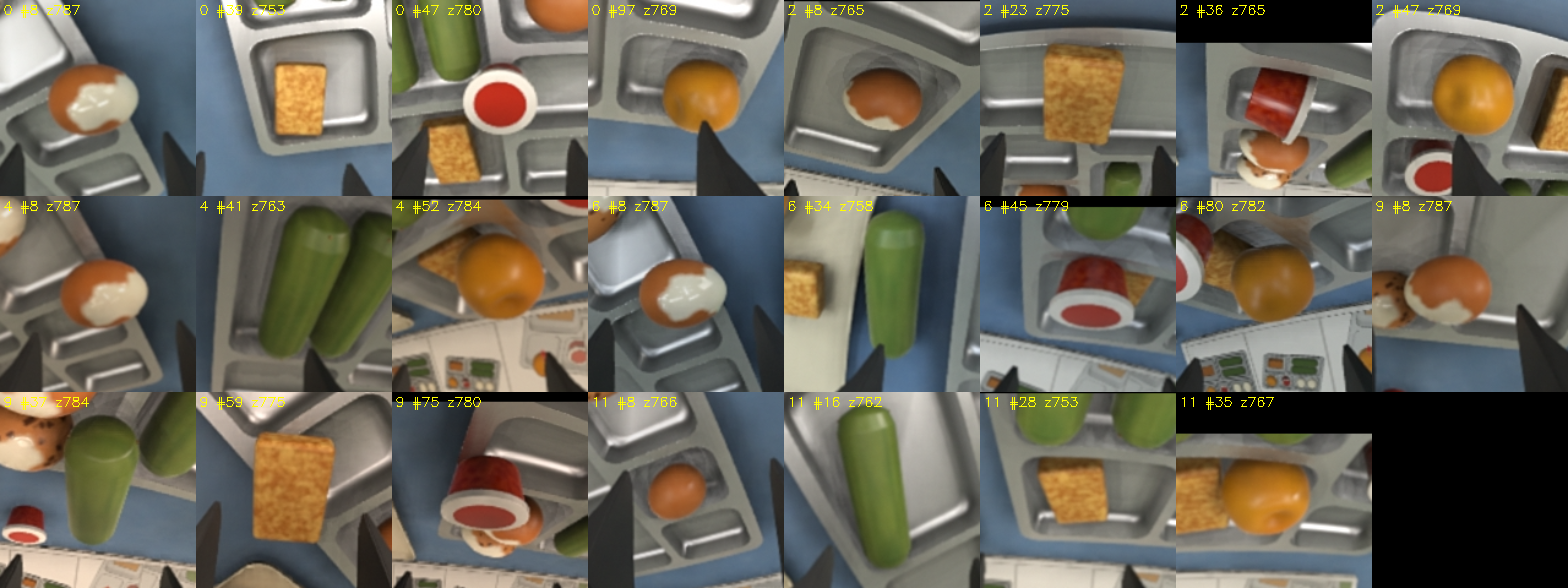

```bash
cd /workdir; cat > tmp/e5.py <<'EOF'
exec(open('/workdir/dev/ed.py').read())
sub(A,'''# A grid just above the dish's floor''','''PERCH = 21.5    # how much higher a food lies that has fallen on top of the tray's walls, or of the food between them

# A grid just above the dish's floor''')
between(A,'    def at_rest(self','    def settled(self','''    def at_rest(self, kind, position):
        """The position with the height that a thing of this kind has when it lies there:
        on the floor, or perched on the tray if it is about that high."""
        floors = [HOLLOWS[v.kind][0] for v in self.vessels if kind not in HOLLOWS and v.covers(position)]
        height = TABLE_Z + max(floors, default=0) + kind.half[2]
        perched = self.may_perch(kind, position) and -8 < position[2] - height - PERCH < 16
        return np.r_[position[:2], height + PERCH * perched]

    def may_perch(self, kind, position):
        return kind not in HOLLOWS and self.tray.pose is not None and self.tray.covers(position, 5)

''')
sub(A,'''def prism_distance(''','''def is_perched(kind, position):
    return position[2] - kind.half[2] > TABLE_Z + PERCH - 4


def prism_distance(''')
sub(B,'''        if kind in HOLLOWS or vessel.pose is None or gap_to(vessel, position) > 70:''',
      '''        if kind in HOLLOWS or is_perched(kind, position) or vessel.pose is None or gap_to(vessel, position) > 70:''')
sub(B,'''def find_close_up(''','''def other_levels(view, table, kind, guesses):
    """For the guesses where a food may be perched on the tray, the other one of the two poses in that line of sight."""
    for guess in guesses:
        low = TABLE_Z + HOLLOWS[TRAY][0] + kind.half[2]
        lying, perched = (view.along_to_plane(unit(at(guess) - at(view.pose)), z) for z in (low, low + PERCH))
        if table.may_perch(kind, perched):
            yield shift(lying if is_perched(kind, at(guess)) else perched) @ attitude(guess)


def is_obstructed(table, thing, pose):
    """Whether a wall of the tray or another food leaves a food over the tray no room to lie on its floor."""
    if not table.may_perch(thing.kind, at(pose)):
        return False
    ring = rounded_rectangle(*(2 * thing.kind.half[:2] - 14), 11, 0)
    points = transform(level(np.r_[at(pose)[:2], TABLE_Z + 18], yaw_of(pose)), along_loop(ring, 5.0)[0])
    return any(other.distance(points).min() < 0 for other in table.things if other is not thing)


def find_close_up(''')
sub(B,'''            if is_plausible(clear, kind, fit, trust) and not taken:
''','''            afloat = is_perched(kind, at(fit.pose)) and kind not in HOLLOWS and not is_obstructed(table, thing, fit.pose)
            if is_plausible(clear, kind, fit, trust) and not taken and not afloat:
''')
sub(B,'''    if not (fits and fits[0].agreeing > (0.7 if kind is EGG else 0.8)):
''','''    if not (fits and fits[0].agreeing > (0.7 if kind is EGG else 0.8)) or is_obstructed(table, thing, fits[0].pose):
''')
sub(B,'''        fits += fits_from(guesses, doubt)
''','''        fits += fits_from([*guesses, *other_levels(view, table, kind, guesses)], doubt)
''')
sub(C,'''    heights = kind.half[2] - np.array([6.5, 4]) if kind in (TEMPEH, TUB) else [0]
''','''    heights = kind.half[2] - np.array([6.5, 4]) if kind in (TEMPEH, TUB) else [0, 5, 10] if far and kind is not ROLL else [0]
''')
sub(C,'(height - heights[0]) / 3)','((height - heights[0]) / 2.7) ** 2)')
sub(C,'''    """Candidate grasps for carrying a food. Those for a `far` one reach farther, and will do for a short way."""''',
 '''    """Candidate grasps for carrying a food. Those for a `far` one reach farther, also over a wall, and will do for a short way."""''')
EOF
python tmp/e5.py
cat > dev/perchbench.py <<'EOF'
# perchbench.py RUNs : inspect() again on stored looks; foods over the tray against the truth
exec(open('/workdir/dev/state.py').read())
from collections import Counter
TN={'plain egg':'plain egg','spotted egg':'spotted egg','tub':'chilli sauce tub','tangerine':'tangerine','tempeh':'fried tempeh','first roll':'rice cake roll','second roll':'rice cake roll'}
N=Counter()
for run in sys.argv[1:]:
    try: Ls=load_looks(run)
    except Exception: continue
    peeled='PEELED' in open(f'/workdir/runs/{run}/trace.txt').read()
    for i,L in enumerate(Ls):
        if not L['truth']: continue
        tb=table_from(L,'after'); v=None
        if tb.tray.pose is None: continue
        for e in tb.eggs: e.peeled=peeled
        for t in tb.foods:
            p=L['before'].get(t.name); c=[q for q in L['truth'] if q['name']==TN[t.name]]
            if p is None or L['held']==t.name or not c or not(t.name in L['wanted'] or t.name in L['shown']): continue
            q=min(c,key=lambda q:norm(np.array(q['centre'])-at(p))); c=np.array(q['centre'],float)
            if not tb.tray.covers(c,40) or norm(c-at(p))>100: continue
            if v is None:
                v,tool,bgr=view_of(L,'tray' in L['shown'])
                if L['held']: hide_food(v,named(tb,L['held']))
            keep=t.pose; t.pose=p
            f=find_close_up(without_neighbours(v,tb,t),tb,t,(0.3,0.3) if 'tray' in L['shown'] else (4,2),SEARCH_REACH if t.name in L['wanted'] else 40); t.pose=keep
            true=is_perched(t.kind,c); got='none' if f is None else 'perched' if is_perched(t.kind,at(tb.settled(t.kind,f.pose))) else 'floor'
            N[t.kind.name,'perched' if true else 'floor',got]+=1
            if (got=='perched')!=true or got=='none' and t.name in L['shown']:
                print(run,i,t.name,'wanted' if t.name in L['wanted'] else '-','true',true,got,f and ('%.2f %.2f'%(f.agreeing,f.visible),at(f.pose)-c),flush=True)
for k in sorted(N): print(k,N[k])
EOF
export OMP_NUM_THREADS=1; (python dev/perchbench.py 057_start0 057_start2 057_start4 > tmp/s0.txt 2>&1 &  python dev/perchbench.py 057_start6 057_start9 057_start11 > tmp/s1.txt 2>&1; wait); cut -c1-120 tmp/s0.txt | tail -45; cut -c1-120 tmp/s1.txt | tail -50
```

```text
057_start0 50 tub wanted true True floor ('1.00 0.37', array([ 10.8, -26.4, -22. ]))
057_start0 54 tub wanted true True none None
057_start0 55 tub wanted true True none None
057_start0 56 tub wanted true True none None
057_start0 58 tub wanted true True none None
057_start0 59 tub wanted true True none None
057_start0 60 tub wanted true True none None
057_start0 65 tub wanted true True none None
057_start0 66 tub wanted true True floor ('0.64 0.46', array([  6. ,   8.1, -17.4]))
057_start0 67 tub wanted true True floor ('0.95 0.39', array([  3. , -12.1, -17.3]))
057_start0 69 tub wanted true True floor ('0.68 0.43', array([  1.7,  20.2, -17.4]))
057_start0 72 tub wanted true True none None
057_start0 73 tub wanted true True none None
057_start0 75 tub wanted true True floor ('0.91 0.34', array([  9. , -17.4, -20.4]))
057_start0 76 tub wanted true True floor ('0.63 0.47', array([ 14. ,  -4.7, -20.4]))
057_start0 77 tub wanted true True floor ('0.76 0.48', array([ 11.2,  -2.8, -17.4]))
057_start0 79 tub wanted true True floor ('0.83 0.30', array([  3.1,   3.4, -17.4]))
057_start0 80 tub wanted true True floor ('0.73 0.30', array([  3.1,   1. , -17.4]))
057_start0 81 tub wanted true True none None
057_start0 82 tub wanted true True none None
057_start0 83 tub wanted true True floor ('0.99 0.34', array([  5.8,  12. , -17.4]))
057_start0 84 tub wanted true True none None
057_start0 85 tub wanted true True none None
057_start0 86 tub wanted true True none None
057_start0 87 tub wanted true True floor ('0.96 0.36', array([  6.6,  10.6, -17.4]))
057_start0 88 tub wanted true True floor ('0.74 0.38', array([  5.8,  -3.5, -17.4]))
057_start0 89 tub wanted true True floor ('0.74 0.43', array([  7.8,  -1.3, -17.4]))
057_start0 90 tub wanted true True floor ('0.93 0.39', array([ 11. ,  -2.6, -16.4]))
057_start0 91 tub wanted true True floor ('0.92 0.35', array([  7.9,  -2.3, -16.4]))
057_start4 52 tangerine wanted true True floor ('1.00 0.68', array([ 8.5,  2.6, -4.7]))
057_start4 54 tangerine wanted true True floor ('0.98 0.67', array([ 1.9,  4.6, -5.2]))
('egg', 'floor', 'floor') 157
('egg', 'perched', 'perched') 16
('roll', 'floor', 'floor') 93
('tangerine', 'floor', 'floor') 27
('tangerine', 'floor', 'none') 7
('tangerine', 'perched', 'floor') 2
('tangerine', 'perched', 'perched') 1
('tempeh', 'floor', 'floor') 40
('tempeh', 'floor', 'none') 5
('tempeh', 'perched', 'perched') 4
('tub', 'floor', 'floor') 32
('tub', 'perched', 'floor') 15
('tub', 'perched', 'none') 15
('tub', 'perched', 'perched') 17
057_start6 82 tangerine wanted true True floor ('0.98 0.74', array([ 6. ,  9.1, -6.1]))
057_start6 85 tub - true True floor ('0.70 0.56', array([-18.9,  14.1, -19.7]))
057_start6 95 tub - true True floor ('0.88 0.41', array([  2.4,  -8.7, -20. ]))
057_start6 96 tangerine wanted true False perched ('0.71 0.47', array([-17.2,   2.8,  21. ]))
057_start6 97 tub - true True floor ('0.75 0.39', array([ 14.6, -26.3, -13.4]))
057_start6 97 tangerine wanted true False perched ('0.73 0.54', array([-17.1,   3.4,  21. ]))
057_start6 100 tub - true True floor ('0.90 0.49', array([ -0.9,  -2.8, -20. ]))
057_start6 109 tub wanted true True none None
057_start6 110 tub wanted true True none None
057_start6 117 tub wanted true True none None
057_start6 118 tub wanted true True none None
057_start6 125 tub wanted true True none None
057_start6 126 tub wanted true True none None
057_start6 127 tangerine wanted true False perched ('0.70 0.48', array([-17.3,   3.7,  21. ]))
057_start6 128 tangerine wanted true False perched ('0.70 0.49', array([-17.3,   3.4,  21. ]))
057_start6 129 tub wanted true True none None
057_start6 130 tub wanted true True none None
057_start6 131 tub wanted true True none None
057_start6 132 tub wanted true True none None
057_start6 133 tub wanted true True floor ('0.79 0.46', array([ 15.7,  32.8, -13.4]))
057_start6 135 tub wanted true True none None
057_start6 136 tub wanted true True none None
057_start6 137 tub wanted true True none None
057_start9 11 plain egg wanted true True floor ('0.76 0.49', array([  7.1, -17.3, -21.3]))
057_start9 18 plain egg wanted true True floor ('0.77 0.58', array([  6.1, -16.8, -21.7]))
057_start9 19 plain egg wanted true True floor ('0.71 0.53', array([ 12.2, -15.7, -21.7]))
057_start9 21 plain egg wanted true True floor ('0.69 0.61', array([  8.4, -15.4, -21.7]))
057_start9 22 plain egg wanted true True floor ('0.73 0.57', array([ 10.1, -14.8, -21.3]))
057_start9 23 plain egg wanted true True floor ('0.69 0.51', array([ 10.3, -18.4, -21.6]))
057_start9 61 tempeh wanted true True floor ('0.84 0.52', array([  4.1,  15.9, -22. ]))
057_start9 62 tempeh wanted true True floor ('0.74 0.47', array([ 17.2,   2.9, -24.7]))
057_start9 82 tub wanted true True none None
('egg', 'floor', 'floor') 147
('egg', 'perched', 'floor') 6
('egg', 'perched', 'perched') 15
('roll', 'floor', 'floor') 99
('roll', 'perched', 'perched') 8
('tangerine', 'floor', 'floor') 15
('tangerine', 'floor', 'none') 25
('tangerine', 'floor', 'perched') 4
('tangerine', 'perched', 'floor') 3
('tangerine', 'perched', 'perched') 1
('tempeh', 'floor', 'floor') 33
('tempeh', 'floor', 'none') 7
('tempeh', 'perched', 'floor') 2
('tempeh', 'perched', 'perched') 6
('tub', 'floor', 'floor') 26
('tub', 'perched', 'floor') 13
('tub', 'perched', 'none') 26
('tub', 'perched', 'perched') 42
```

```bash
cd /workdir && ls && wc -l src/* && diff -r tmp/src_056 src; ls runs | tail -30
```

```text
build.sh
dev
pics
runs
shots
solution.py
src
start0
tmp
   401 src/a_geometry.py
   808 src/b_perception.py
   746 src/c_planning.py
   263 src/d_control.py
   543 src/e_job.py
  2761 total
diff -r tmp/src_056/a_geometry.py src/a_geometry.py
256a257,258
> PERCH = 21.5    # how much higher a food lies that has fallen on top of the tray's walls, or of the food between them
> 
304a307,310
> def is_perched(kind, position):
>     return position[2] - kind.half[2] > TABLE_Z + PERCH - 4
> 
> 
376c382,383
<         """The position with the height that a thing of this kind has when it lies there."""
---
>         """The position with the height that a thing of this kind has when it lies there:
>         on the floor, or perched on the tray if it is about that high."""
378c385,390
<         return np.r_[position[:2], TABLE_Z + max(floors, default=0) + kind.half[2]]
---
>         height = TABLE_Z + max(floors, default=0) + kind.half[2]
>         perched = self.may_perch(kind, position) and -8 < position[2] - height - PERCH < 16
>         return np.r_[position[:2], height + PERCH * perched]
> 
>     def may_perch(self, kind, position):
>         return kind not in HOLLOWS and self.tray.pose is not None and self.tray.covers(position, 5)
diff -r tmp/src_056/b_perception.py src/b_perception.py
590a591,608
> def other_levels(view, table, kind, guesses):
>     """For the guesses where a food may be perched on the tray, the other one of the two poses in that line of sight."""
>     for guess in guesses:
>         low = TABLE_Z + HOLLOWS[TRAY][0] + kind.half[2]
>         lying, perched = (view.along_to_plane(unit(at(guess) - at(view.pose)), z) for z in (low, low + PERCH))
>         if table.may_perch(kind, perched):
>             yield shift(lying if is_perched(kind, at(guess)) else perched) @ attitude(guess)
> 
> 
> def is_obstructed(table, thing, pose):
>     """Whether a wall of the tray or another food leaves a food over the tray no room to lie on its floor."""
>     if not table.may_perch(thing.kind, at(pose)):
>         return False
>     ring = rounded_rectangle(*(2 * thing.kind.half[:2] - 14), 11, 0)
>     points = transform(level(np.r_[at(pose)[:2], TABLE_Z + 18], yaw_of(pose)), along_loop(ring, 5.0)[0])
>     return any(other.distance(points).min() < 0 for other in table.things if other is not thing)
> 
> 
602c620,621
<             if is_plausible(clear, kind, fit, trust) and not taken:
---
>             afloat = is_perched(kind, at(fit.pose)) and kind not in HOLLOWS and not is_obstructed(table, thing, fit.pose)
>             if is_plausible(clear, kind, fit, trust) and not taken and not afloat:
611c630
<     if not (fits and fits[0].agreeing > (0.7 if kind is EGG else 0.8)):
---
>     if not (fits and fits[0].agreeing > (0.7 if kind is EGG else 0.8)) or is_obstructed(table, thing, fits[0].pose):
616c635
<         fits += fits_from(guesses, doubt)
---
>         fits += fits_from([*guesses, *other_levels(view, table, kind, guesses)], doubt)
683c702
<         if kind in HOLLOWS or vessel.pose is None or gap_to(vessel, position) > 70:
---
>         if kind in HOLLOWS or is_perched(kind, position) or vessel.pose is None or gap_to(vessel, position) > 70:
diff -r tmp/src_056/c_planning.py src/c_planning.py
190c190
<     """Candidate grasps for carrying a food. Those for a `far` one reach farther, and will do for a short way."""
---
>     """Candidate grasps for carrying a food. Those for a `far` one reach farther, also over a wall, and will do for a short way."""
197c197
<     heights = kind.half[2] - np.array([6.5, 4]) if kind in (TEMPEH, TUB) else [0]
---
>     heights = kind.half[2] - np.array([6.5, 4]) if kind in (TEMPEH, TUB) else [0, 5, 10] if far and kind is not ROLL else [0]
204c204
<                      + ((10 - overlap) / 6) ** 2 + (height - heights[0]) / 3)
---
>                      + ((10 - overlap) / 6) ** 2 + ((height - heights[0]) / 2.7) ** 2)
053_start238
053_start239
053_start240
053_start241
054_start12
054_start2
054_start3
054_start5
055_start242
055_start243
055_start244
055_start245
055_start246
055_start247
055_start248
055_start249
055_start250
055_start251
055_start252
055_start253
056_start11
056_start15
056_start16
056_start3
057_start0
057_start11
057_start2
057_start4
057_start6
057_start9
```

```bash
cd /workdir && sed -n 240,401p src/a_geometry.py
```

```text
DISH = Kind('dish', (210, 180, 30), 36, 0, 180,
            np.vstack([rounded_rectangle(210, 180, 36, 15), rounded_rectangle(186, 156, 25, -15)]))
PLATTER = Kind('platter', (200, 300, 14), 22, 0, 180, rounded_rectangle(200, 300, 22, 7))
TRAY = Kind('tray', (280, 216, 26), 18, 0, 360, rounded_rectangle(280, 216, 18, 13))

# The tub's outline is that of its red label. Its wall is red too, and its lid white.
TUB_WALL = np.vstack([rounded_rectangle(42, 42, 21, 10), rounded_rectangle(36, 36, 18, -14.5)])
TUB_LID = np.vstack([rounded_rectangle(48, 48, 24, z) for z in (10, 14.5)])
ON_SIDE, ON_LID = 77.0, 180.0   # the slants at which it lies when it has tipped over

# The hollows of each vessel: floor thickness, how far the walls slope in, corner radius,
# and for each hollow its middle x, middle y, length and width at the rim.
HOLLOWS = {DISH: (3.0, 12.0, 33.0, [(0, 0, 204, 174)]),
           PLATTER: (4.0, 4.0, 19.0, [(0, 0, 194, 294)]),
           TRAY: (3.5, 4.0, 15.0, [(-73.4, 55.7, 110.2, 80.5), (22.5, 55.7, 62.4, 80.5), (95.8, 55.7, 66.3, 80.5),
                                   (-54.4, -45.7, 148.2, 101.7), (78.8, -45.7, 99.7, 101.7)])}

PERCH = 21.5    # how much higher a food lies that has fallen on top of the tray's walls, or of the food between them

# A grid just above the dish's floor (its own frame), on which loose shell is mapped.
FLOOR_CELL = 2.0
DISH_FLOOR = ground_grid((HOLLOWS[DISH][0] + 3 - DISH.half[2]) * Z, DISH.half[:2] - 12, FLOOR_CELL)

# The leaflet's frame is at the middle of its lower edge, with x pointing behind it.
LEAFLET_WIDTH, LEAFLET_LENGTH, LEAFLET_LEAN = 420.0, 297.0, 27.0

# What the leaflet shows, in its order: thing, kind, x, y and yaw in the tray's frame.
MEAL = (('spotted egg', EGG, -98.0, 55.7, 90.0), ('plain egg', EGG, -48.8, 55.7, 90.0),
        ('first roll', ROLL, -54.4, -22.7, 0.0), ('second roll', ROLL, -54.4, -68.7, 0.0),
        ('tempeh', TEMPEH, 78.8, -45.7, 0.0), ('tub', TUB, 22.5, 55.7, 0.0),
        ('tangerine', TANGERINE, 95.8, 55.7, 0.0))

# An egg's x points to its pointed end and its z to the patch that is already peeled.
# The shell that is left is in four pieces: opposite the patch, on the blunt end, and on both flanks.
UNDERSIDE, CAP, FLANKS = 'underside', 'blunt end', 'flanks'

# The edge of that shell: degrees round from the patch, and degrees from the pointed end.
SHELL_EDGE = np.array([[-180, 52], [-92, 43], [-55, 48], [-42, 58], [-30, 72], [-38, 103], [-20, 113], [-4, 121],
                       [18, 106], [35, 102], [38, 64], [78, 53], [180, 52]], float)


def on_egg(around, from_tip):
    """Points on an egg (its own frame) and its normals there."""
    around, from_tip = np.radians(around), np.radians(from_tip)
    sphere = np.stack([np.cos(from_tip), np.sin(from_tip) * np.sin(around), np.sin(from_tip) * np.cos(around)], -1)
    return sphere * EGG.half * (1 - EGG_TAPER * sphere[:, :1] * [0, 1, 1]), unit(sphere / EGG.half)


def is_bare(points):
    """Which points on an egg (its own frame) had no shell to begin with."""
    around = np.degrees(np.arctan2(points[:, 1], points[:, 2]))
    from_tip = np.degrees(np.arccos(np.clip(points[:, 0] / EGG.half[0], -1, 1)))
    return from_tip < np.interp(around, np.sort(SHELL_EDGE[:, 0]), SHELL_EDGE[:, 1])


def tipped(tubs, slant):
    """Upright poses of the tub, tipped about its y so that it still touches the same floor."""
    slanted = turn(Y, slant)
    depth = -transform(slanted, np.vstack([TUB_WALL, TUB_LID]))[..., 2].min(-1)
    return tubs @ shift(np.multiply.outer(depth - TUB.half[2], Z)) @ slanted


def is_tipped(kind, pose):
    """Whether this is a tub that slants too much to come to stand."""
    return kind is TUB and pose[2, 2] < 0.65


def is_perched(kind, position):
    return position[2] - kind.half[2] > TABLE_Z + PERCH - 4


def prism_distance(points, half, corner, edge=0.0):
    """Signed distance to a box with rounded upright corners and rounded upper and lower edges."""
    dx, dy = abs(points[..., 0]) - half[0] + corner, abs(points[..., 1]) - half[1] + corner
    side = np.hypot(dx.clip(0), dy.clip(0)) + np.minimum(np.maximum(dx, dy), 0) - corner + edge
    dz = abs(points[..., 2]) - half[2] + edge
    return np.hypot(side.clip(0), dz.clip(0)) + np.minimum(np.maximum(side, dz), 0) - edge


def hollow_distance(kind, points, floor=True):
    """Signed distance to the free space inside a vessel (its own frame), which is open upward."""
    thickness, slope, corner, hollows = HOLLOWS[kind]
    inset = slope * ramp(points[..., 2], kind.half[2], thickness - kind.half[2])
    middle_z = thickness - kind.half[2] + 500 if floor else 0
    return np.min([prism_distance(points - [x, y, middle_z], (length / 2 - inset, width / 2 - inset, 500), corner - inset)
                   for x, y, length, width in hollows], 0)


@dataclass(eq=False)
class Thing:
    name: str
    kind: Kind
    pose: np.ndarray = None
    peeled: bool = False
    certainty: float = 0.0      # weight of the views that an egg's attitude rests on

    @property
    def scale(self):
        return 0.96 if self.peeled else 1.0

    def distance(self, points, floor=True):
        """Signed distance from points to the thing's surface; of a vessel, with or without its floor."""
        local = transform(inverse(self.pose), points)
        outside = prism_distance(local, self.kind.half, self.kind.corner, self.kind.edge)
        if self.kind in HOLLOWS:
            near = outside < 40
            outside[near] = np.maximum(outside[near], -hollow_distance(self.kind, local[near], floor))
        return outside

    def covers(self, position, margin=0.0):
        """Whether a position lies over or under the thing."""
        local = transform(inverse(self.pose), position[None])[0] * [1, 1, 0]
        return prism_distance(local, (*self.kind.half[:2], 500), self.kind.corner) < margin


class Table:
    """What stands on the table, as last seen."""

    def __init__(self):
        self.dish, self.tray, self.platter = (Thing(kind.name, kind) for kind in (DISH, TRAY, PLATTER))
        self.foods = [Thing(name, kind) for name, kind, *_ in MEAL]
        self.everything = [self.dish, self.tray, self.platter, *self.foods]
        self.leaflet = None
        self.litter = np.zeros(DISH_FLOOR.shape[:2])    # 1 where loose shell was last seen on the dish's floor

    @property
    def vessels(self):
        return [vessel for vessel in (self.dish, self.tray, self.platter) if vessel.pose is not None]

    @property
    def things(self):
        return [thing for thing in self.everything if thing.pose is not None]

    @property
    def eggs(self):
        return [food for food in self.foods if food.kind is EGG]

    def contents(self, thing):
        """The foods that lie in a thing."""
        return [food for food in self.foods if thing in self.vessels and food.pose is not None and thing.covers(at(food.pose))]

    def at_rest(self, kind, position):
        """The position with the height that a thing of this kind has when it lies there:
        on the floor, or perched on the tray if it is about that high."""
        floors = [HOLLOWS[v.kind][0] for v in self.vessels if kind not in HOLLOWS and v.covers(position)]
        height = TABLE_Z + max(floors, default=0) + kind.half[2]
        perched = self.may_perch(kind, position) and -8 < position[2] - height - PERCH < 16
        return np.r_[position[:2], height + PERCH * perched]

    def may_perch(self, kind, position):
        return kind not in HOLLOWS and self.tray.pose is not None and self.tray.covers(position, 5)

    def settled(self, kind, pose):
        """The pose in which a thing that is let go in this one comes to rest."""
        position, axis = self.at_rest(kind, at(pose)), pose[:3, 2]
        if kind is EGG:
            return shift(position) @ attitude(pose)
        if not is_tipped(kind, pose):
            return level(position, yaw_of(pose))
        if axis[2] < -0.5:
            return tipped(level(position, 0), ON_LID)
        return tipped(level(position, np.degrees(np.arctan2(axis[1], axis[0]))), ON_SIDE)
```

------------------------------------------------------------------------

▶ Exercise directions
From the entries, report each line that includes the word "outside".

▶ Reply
        outside = prism_distance(local, self.kind.half, self.kind.corner, self.kind.edge)
            near = outside < 40
            outside[near] = np.maximum(outside[near], -hollow_distance(self.kind, local[near], floor))
        return outside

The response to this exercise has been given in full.